Syria strikes are ‘mission accomplished’ for the usual suspects. Here’s why

RASHMEE ROSHAN LALL April 16, 2018

The posturing all around after the April 13 US, UK and French strikes on Syria has been really quite remarkable. It would be nauseating if it weren’t so amusing.

Consider the following:

The Syrian regime managed to suggest the strikes were both unacceptable and unsuccessful. That’s quite a feat but Damascus put out the line and have doggedly stuck to it.

Ditto the Russians, except that they managed also to introduce an element of fantasy – there was no chemical attack on Douma and if there was, the British stage-managed it.

The British are being expected to believe their own domestically dreamt-up fantasy, something Prime Minister Theresa May will describe in Parliament on Monday, April 16 as follows: The strikes were in “our national interest”. One gets her drift. It is the same sort of argument as used by Labour Prime Minister Tony Blair. Tagging along with the US makes the UK look bigger and as if it mattered.

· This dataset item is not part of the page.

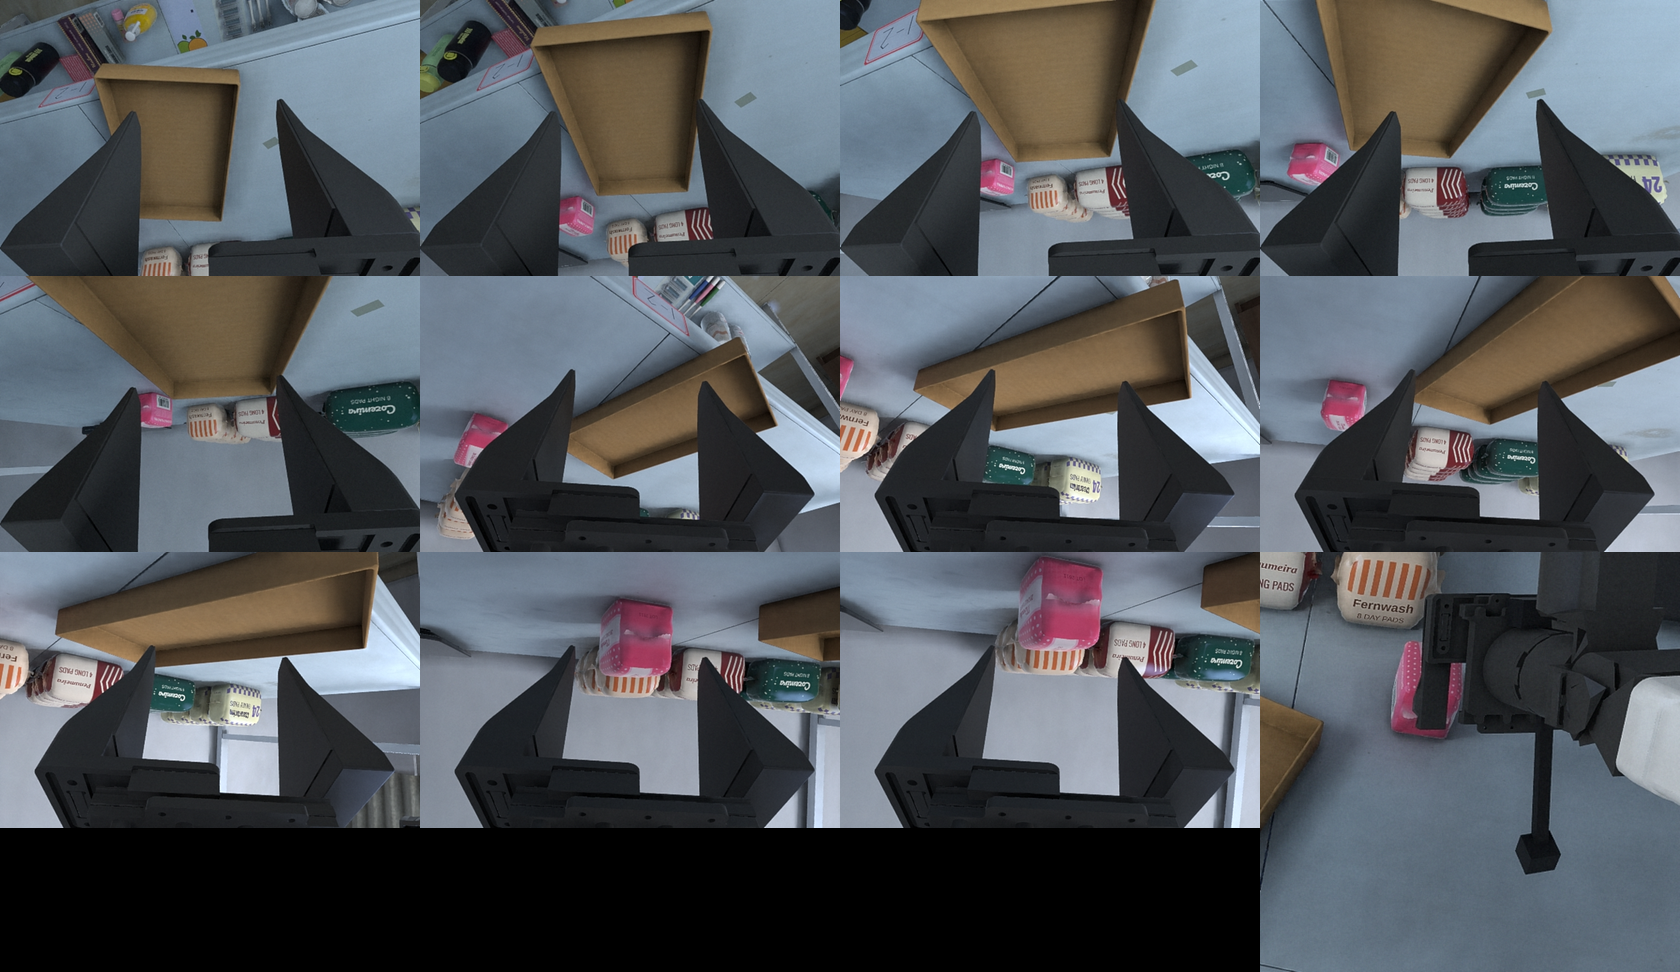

The French are savouring their country’s new prominence on the world stage. Two-thirds of the French electorate approve of President Emmanuel Macron’s decisiveness. He’s playing action man with an unnamed Elysee Palace source offering the hushed-tones revelation to The Guardian that as French fighter jets sped towards Syria in the early hours of Saturday morning, the 40-year-old French leader was “calm and resolved”.

Finally, of course there is the United States. Donald Trump’s ratings in the opinion polls are not soaring but they are back up to the levels of his first 100 days. The US President is preening himself for his willingness to lob missiles around and appear tougher than the man he considers unfit to have led America, Barack Obama.

“Mission accomplished,” Mr Trump crowed on Twitter, though no one has explained what mission exactly has been accomplished and what strategy, if any, does Trump’s America has for Syria. So far, the only glimmering of a plan has been Mr Trump’s determination to use the phrase “mission accomplished” often. He has bristled at being reminded it is an ill-starred phrase boast considering President Bush  prematurely said exactly that, six years into the Iraq war.

Even so, in some ways, Mr Trump may be the most precise and discerning wordsmith around.

The strikes on Syria are mission accomplished, and for everyone.

Bashar Al Assad is still president of Syria and can still carry on his fight to win the civil war.

Russia’s sway over Syria is now undisputed.

Britain and France, both fading powers in the post-colonial age, can feel the adrenalin rush of playing in the big league again.

And Mr Trump gets to look whiter than Mr Obama (just to pick up on his main grouse with his predecessor).

Mission accomplished for everyone but Syrians.

What’s not to like, except if you’re Syrian?